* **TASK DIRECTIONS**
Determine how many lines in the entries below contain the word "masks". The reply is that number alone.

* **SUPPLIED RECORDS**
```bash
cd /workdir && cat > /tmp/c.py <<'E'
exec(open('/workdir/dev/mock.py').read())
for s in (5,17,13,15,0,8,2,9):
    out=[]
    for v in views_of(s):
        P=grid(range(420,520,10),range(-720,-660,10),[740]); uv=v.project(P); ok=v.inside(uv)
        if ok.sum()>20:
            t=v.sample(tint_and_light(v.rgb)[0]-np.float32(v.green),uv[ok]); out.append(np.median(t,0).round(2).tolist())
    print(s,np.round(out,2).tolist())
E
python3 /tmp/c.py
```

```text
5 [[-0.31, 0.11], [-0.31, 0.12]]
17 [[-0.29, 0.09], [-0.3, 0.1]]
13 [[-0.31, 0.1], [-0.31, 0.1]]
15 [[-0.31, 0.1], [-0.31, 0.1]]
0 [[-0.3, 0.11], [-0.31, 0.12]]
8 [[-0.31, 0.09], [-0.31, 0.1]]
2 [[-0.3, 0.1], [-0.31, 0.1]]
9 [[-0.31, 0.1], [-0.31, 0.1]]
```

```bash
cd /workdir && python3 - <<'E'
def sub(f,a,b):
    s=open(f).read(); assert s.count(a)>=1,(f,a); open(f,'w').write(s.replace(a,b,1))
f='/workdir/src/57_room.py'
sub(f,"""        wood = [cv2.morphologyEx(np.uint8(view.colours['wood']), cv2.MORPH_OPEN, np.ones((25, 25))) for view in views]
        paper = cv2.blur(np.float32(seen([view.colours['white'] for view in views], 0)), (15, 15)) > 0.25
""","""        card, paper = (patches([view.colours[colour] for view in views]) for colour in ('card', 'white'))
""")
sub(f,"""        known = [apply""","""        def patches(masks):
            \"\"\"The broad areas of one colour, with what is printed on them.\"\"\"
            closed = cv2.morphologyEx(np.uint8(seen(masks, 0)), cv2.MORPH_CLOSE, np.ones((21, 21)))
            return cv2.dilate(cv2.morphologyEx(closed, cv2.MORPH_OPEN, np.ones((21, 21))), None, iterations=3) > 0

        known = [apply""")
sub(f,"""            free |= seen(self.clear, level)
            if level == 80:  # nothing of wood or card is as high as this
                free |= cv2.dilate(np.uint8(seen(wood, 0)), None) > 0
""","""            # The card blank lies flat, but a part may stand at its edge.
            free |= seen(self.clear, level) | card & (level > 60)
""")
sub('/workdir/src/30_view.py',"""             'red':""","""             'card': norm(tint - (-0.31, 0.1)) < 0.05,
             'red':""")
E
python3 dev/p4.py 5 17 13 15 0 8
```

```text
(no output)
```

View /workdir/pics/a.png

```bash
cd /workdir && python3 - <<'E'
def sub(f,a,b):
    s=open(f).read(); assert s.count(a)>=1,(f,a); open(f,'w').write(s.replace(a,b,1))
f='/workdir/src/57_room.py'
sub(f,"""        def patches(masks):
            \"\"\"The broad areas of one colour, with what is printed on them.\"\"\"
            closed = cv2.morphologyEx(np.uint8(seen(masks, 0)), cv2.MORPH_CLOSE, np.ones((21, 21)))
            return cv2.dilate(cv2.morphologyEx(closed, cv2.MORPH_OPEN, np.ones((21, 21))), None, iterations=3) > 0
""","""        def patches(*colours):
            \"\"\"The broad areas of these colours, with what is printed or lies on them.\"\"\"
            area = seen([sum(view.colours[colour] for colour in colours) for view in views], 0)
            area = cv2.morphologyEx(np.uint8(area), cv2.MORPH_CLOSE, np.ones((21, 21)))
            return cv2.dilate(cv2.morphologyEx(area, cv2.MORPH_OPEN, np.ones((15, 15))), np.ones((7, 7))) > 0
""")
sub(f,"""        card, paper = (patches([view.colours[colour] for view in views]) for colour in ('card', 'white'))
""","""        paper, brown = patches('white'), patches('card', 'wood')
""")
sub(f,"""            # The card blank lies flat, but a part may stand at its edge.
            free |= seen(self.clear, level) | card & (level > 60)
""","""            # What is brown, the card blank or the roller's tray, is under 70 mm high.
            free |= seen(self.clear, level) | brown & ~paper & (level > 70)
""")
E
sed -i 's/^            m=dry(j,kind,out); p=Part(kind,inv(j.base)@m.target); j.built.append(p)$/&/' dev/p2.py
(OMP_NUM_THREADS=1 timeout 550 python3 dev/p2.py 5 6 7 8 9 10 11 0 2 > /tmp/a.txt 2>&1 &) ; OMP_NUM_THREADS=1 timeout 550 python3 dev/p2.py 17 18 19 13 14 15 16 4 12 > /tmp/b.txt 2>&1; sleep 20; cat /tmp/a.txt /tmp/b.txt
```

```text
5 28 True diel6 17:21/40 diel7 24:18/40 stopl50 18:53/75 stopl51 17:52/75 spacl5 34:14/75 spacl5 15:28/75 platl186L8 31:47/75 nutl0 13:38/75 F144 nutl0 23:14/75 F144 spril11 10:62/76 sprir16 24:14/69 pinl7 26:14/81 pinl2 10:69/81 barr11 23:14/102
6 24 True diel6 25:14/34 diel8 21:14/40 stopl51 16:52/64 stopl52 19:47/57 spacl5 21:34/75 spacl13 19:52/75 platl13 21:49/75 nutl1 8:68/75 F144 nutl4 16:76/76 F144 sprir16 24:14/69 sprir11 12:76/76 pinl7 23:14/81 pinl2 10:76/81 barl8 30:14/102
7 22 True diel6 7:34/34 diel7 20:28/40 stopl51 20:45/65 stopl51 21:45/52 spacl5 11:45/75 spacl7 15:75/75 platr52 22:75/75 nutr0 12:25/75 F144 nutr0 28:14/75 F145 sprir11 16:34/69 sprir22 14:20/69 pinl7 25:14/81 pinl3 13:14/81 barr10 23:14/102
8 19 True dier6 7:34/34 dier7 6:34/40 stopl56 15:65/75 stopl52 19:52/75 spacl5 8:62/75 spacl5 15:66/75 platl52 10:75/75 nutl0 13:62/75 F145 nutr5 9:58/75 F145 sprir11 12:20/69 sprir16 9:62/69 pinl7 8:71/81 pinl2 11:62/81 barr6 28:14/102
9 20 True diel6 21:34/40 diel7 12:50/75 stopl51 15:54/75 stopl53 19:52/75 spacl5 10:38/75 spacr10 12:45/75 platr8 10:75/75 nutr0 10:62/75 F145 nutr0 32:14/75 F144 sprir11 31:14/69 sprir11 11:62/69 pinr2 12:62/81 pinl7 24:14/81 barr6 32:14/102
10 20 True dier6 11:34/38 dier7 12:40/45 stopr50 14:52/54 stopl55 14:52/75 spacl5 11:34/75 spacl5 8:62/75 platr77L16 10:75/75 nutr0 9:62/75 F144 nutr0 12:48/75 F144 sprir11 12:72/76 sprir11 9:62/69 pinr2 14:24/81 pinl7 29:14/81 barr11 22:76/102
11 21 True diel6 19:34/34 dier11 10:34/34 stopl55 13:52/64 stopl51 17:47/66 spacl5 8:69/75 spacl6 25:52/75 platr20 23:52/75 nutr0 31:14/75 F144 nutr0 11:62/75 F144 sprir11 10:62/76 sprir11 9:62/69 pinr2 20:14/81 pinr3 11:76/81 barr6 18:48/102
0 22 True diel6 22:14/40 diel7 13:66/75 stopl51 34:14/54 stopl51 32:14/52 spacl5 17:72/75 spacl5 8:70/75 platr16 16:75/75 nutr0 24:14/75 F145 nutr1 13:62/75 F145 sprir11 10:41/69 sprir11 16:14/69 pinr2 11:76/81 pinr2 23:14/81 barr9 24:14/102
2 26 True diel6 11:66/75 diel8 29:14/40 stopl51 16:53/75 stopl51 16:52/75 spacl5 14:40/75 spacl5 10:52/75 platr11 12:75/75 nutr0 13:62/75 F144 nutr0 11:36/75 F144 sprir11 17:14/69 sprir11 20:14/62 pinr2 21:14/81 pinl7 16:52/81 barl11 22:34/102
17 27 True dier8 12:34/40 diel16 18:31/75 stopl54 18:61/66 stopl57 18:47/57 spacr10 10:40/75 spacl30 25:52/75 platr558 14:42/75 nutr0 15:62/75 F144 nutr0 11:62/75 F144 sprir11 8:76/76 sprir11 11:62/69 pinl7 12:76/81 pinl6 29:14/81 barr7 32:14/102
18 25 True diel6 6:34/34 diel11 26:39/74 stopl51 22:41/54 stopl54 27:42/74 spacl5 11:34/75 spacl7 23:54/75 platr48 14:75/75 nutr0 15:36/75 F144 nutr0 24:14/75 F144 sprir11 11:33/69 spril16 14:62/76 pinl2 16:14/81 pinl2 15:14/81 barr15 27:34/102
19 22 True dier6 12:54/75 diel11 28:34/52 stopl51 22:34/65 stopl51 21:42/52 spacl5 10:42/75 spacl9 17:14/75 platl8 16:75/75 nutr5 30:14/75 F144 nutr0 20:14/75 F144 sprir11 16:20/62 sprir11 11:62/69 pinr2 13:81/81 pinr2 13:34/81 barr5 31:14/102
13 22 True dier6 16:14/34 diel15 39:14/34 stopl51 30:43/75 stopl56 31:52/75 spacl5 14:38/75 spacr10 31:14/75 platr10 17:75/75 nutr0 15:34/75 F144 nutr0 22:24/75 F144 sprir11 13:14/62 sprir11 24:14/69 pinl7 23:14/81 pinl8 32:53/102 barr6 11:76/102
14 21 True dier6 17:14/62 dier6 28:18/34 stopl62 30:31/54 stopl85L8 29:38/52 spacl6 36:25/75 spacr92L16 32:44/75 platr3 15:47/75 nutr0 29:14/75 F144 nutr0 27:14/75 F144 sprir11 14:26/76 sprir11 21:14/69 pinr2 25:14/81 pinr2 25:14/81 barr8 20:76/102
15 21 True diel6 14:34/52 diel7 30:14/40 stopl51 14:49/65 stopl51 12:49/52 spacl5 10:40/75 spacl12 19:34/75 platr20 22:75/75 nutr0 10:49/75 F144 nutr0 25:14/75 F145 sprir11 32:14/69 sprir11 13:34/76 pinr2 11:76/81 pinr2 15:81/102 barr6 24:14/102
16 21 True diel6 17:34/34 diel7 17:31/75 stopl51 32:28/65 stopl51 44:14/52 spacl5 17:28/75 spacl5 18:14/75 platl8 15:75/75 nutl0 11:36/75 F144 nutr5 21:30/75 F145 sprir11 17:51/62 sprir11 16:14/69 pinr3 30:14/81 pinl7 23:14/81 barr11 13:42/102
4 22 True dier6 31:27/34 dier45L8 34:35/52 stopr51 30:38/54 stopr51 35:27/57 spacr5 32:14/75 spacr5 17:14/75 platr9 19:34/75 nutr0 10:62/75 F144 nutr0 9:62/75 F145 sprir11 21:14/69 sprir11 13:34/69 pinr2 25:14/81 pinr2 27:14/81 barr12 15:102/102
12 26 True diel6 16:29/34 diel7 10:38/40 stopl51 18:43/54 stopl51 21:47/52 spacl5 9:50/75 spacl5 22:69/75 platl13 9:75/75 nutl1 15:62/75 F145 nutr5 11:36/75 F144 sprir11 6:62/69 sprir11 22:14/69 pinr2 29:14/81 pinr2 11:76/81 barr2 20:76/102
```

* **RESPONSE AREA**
4